Friday, December 05, 2025 | 08:19 PM ISTहिंदी में पढें
Business Standard
Notification Icon
userprofile IconSearch

Limited impact of Glivec decision

Judgment offers continuity rather than changing things for Indian pharma whose PE discounts are anyway high

Image

Devangshu Datta New Delhi
The Supreme Court judgement on the Glivec drug patent has interesting long-term implications for the Indian pharmaceutical industry. In 2003, Novartis asked for exclusive marketing rights (EMR) to market the cancer drug, glivec. The EMR was challenged with claims that the drug was not original, since it was just an altered iteration of a known molecule, imatinib.

Novartis lost the case in Madras High Court in 2006, and lost an appeal to the Supreme Court last week. Glivec used to be priced at Rs 1.2 lakh for a month's dosage, versus Rs 8,000 / month for generic versions. However, Novartis was also offering Glivec free under its patient assistance programme to those who couldn't afford the drug.
 

According to Novartis, the judgement will make global pharma MNCs reluctant to release new blockbuster drugs in India. Indeed, the knee-jerk reaction from the global industry has been negative. It could also impact similar cases involving other drugs in Indian courts.

Indian pharma companies, which reverse engineer generics to produce drugs cheaper, can continue with their current business models. Drug R&D is a long, expensive process.
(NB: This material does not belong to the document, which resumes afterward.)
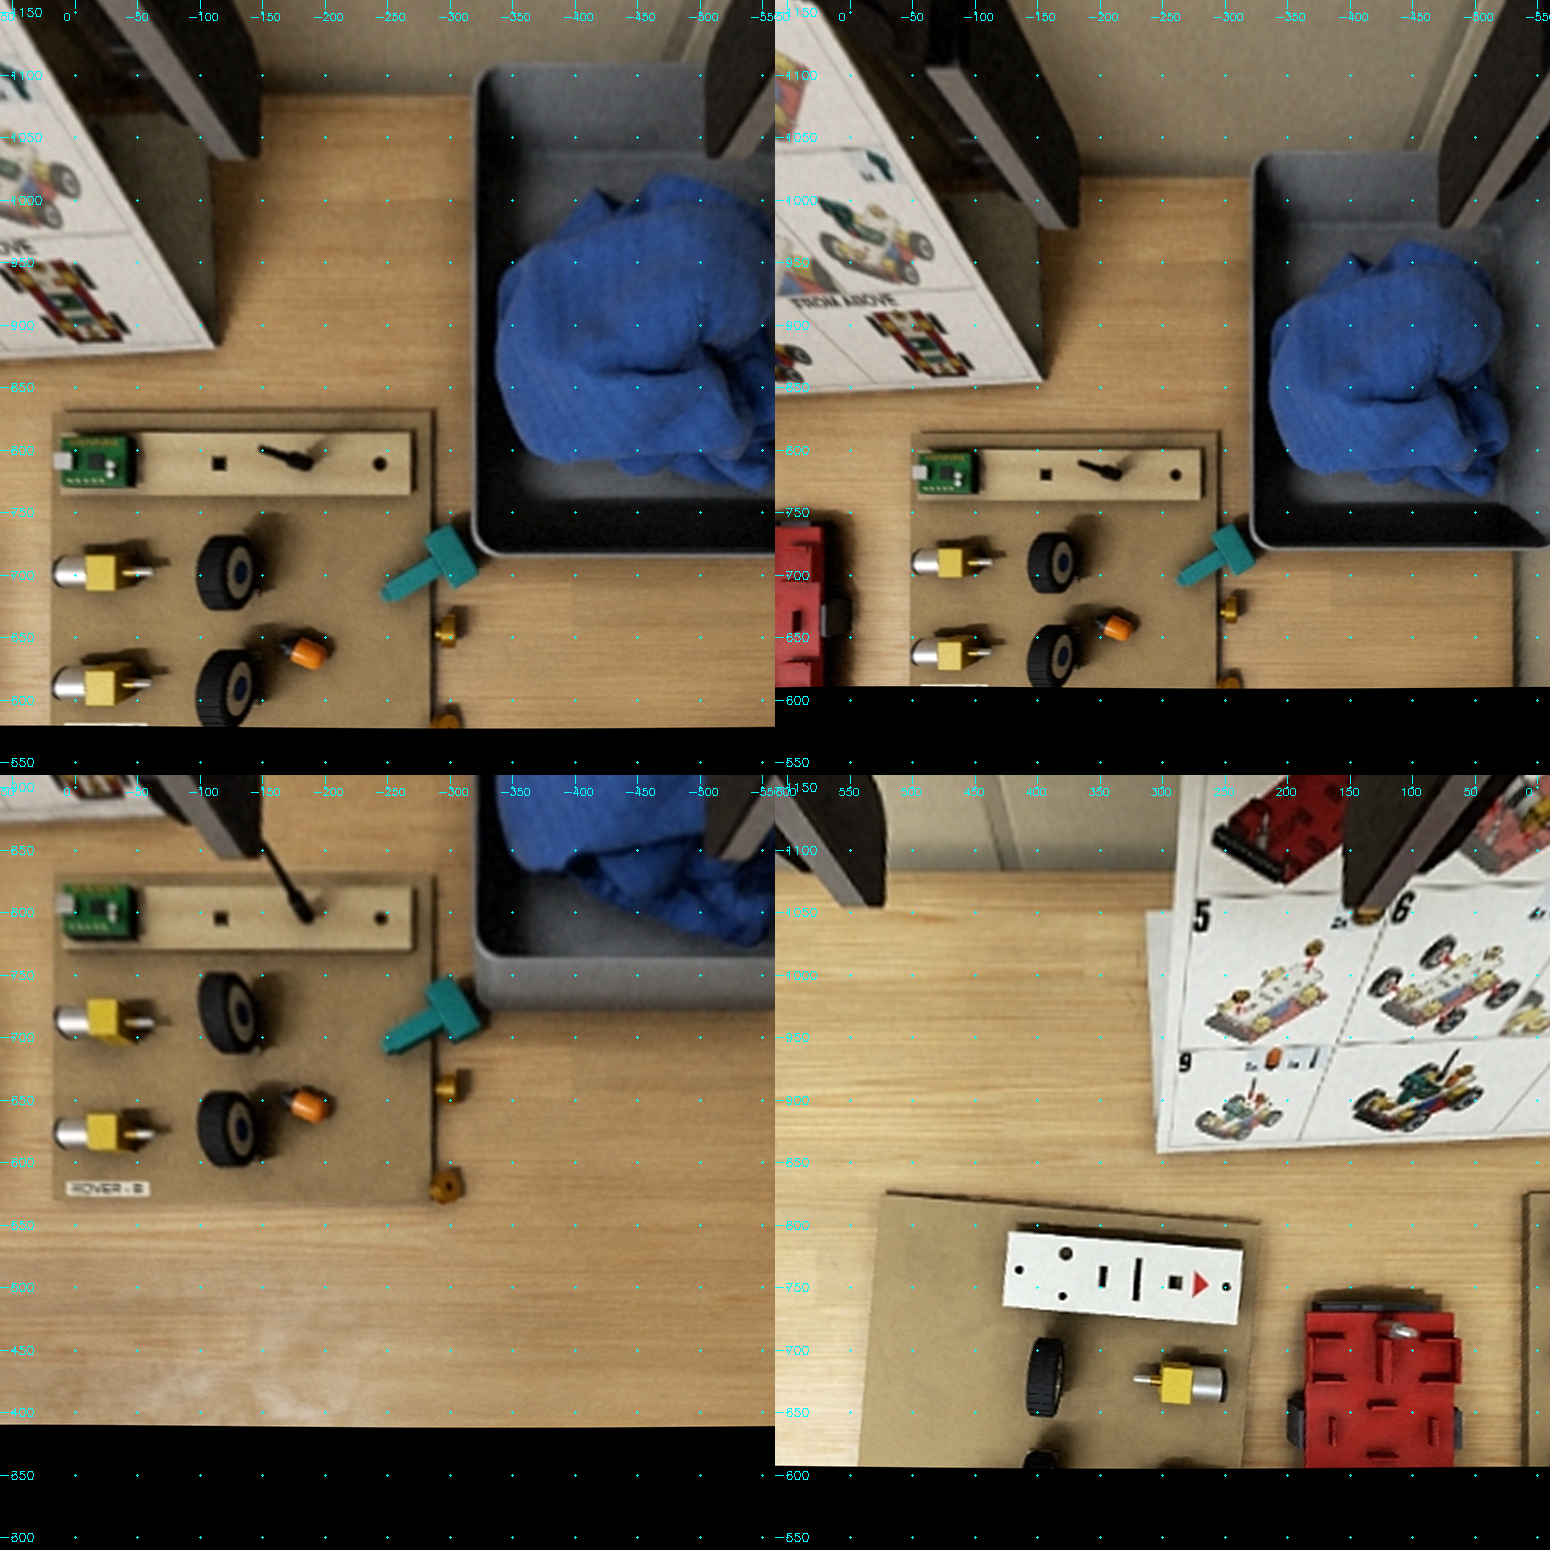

Although there have been many advances in understanding genes and computerised number-crunching has shortened the task of finding and delivering drugs, it still takes years to create a new drug and test it. Getting legal clearances to bring a new drug to market also takes years.
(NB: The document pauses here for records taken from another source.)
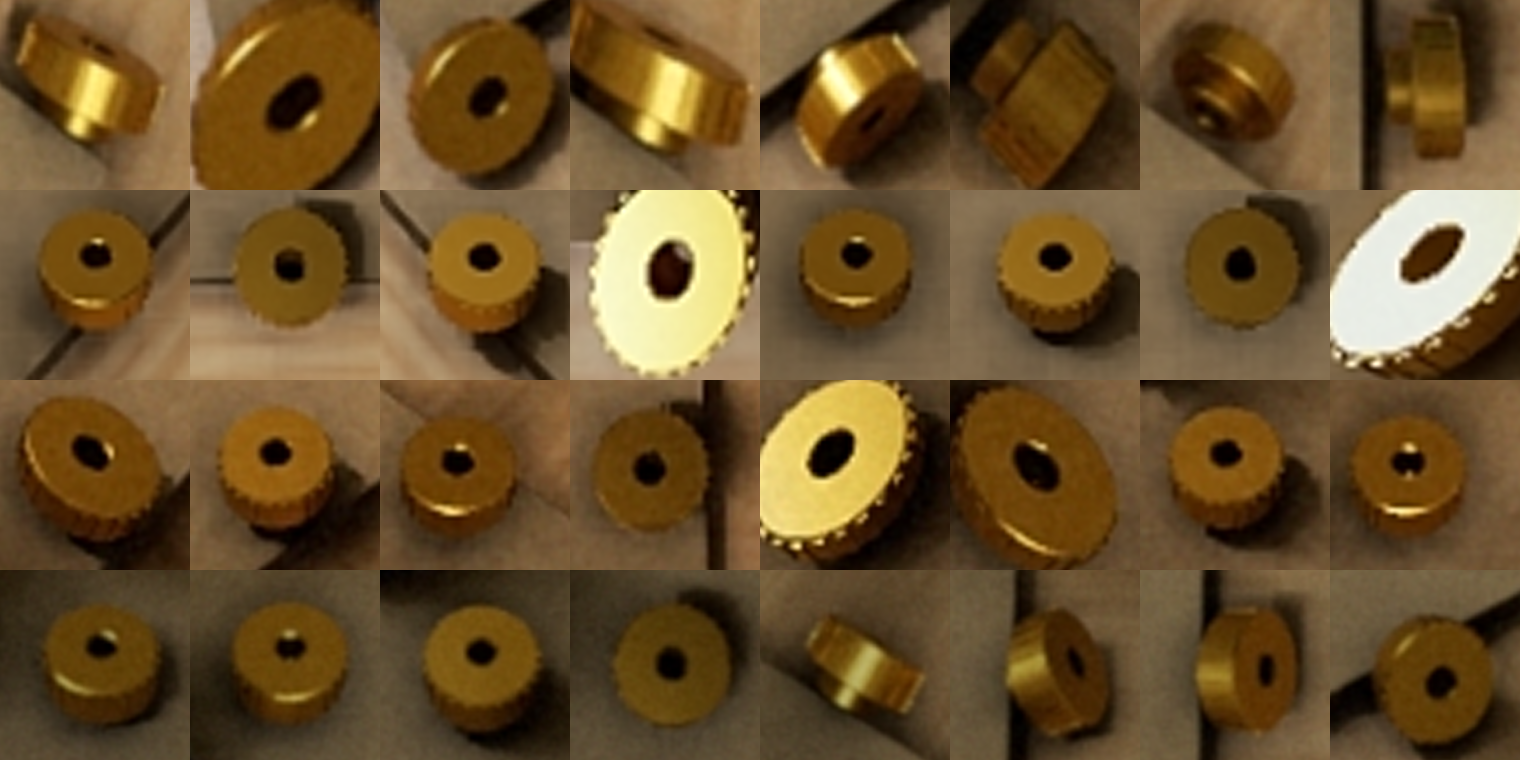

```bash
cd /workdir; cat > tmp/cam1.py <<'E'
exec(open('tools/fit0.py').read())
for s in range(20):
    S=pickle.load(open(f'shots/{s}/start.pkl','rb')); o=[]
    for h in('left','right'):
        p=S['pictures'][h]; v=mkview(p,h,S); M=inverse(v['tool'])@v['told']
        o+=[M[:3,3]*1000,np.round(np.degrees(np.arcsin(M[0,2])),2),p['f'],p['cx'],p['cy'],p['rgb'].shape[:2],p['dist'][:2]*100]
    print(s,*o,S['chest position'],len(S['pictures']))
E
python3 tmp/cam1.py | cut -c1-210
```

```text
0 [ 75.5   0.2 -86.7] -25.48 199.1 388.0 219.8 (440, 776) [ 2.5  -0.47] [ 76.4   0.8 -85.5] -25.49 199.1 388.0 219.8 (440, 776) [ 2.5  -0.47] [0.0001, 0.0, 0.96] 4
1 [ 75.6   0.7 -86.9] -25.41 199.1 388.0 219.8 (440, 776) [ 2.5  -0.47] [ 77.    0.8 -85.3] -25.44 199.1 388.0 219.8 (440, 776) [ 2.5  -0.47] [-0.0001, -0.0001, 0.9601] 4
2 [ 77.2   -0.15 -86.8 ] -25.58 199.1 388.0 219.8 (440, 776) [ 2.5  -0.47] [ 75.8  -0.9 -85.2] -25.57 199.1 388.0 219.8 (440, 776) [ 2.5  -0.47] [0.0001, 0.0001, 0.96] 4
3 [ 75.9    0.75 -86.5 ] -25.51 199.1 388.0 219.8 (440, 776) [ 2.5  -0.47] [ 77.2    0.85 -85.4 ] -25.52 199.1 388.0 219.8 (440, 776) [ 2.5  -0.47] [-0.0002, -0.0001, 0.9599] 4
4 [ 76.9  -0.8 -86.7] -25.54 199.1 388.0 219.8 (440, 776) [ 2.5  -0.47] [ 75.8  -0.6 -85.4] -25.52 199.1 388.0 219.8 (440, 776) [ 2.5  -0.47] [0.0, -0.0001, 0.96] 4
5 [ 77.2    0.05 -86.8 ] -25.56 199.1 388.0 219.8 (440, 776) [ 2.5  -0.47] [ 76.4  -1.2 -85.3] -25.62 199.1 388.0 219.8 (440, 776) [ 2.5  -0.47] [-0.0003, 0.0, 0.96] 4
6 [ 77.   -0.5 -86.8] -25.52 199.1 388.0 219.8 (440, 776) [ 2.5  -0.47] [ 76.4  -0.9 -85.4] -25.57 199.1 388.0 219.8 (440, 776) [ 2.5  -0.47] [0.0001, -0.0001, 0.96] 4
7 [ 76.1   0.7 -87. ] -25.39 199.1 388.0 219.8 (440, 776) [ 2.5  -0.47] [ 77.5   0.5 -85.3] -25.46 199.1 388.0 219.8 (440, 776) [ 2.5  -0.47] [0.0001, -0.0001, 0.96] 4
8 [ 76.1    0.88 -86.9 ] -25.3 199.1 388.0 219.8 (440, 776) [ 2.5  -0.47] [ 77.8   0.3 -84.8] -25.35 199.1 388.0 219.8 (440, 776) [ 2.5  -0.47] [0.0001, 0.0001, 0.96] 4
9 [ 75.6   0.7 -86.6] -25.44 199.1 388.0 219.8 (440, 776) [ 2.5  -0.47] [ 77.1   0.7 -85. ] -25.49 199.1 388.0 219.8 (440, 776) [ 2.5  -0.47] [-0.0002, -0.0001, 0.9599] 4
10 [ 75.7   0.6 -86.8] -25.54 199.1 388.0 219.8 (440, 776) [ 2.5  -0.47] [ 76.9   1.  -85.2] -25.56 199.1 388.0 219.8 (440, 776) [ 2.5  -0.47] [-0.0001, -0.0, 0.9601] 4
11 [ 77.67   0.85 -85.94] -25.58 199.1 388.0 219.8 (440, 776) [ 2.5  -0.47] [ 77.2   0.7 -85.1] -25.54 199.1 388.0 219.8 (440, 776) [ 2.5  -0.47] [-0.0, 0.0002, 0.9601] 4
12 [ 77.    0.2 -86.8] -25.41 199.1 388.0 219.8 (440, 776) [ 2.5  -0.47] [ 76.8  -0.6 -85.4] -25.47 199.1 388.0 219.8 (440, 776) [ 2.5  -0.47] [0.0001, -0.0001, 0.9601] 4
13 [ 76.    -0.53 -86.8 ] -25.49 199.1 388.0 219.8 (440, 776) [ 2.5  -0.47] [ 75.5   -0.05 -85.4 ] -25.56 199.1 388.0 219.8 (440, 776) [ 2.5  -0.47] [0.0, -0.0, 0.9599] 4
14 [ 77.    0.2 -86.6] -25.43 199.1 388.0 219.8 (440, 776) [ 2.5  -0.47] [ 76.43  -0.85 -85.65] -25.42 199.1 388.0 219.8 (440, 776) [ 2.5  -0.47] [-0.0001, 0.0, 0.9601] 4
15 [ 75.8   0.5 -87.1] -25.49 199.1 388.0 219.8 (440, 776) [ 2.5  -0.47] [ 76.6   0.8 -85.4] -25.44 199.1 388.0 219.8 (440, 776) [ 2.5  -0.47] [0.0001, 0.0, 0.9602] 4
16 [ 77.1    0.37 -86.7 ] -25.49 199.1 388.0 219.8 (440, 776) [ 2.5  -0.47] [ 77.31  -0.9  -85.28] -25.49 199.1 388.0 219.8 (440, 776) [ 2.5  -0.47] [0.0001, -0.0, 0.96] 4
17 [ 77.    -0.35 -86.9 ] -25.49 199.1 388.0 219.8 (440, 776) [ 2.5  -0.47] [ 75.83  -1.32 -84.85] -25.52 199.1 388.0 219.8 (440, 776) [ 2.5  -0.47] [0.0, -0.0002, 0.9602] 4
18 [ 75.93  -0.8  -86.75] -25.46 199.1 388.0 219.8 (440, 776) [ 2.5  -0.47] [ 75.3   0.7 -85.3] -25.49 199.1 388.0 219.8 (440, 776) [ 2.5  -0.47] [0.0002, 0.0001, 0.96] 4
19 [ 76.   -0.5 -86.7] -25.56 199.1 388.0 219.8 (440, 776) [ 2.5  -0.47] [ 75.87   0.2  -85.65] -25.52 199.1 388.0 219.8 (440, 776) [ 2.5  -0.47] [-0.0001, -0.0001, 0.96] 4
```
There are few breakthrough drugs produced, so original R&D is a very high-risk, low-strike process. It is much easier and less expensive to take an existing drug apart, and work out cheaper ways to make it as generics companies do. India has a compulsory licensing regime for life-saving drugs, which encourages re-engineering.

The Indian pharma industry has turned re-engineering into an art. In key areas like AIDS, diabetes, anti-malarials and cancer, Indian companies produce generics much cheaper, often cutting prices by 90 per cent. In India itself, and in Africa in particular, cheap Indian generics have been key weapons in the battle against AIDS. Literally millions of poor HIV-positive Africans survive on Cipla's cheap AIDS drugs.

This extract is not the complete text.